You think it would end once the situation is over but it doesn’t. You dwell on it. Don’t plan on thinking about anything else for the next few days because that thought is setting up camp for a circus train of dwelling that frustrates you even more because you know it’s going to keep coming round and round again.

But as I said. It’s Sunday. I say that again because it’s hard to keep track of the days at the moment. I only know it’s Sunday because my belly was craving bacon and there’s another Columbo marathon on the telly. Can you ever have too much Columbo? Yes, you’re right, that is a ridiculous question. If fact, it only leaves you wanting more and wanting to be more Columboesque. An unwavering mind, nerves of steel, a cool overcoat. Incidentally, the Mac was invented by Charles Macintosh, a Scottish chemist, in 1824. Forever giving a signature look to dishevelled detectives and dirty old men around the globe.

You know who else reminds me of Columbo? Joe Bob. I’ve said this before and there’s a good job I’ll say it again because I’ve a habit of thinking “this is the cleverest thing I’ve ever said”, saying that thing, and then afterwards wondering why it sounds so familiar as I realise I’ve said it quite a few times before.

Have you watched “The Last Drive-In with Joe Bob Briggs”? I think there might just be me and one other person over here that does. When you hear Joe Bob and Darcy mention the two viewers in Scotland on the “Jack Frost” segment of Red Christmas, I’m one of them. Don’t know who the other one is yet. Anyway, I digest….now I was not aware of Joe Bob Briggs. Although I did know of Elvira for…erm…reasons. The closest thing we had to a horror host over here was Repo Man director Alex Cox presenting “Moviedrome” on BBC 2 on Sunday nights. On the occasions where I was allowed to stay up late on a school night or at least set the timer on the video. It was on there that I saw Darkman, Q The Winged Serpent, Alligator, Escape from New York. I’m sure that’s where I first saw the Terminator too…that is Terminator as well, not Terminator 2. Yeah, I can see from the look on your face that you got it. So the concept of a horror host wasn’t alien to me but it wasn’t something we have much experience of. Fortunately, there’s a video that describes it now so I don’t have to.

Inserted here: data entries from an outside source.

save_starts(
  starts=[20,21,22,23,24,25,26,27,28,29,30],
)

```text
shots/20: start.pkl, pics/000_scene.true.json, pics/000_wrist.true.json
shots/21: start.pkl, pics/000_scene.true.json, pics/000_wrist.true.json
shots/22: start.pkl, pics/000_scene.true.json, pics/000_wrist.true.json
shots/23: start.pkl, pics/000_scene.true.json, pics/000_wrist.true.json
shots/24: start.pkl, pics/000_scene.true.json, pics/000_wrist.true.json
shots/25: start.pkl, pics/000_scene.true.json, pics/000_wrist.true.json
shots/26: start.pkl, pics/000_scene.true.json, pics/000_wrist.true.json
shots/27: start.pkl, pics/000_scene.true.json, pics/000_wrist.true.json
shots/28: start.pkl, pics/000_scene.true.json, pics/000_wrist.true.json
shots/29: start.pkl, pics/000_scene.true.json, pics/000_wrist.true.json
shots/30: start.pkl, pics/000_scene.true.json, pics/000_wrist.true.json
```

Hold on….I forgot to explain the Joe Bob/Columbo thing. At the end of each segment before we go “Back to the movie” Joe Bob always has that Columboesque “One more thing”. That really wasn’t worth interrupting your reading of this was it? You’d already worked that out hadn’t you? See, that’s why I like you. We’ve got the same train of thought. So what am I thinking now? Woah…no….what the….no one is thinking like that. No one. Not even…no…I…you…no you should be ashamed. We’re going to pretend that didn’t happen and just go onto the video now.

Last Drive-In Promo

I don’t watch it for Joe Bob. That is to say he wasn’t my motivation in subscribing to Shudder. I watch “The Last Drive-in” for Darcy the Mail Girl. Wait…no…I know what you’re thinking. It’s not for that reason. I have known….um which name do I use? There have been so many incarnations….she regenerates as much as The Doctor. I’m going with Super Kasey, as it is the most appropriate. I have known Super Kasey since the sparkly days of Myspace. Which was at least double figures ago when I still had hair yet before I found out my head was perfectly shaped to go without it. I have seen the many career changes that have culminated in the attainment of the dream job that is “Darcy the Mail Girl”. I like seeing people succeed, especially if it is to the point of dream job. I don’t think I have a dream job. I think mine would have no interaction with any other people ever. But apparently, lighthouse keepers aren’t sought after anymore.

I only bring up Kasey because it’s rare to see someone get what they deserve but in the good way. Not like the way Shelly got what he deserved in Friday the 13th part 3. Yeah, I said it and I said it a lot more in a previous post. When you see someone who loves what they do and fills up the interweb with podding, blogging, and an infinite amount of replies to the Last Drive-In MutantFam, this is the only context where I’m comfortable with the contraction “Fam” and even then I feel my eye twitching. It’s nice to acknowledge someone doing well, doing good, spreading a little bit of joy. Even though it is in the middle of a post of exorcising the thoughts going round in my head this weekend. I will add links to the Kinky Horror site and Geek Tawk podcast.

Wait….no….don’t click them yet. I still have more lamenting to do.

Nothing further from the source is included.